Judas missed a lot. He missed the forgiveness of Jesus, the peace of God, and the power of the Holy Spirit, but I’m here today to tell you that you don’t have to. Everything that Judas missed is available to you this morning. Jesus’ forgiveness is just as complete today as it was 2000 years ago, and you haven’t’ done anything so vile that Jesus can’t forgive you. The peace of God still surpasses understanding in 2006, and the power of the Holy Spirit can still change our world as effectively as it changed the world of Peter and Paul.

But just as Judas had to make the choice for himself, you have to make the choice for yourself. Jesus died and rose again to offer you forgiveness and peace and power. Will you accept it?

The choice is yours, so choose. On this Resurrection Sunday, will you receive what Jesus died and rose again to give you? Will you be humble enough to admit your sinfulness and ask for forgiveness? Will you place your trust in Him so that you can experience the peace you can’t find on your own? Will you receive the gift of the Holy Spirit and the power that He offers to make you a world-changer?

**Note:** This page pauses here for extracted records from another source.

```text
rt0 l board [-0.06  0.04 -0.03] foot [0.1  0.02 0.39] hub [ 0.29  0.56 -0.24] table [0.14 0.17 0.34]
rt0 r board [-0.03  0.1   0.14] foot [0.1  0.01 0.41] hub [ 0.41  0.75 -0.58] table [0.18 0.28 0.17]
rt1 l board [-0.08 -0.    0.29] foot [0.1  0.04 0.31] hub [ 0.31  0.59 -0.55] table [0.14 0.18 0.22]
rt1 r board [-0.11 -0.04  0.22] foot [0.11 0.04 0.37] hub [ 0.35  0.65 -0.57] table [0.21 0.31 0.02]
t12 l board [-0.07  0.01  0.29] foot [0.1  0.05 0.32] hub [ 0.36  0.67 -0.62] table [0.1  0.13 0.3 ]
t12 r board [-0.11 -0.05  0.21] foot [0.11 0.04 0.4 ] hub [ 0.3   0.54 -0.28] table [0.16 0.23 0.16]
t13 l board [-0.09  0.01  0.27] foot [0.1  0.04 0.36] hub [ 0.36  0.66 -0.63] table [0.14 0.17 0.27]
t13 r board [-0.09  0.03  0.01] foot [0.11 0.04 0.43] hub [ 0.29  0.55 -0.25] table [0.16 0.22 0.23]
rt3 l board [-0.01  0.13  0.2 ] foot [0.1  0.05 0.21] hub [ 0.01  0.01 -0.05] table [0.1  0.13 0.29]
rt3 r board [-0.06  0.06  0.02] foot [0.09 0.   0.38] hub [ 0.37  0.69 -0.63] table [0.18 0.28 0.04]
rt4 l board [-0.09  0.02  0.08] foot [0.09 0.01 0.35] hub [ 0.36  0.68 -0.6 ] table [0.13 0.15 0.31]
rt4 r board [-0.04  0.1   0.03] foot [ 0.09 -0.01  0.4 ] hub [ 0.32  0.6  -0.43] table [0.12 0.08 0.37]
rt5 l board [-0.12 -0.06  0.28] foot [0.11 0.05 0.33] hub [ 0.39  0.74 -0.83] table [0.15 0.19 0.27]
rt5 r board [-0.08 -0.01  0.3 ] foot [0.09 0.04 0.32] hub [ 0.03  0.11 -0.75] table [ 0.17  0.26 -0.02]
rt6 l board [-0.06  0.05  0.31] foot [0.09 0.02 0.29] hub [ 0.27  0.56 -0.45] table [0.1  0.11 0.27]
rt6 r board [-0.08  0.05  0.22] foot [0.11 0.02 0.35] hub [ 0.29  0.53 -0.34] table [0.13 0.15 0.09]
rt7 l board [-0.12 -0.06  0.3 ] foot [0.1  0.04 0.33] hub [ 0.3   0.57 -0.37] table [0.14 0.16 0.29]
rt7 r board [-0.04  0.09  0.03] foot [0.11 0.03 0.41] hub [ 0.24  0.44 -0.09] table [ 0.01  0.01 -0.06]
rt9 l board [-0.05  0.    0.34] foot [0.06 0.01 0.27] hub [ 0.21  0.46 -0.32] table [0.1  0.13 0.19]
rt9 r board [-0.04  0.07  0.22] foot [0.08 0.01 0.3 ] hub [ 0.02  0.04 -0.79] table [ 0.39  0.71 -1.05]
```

Let’s pray together. And I want to just give you a few moments of silence where you can express your hearts desire to the Resurrected Jesus. Let Him know if you need to receive His forgiveness or peace or power. He wants you to have it, so don’t be shy about it. Go ahead and pray…

 

Jesus, thank you for Easter. Thank you for dying in our place and conquering the grave on our behalf. Thank you for the hope and confidence that gives us, and thank you for your gifts of forgiveness, peace and power. As Your Church… as Your people… we’d love to experience those gifts anew. We ask that you will pour them out on us. Thank you.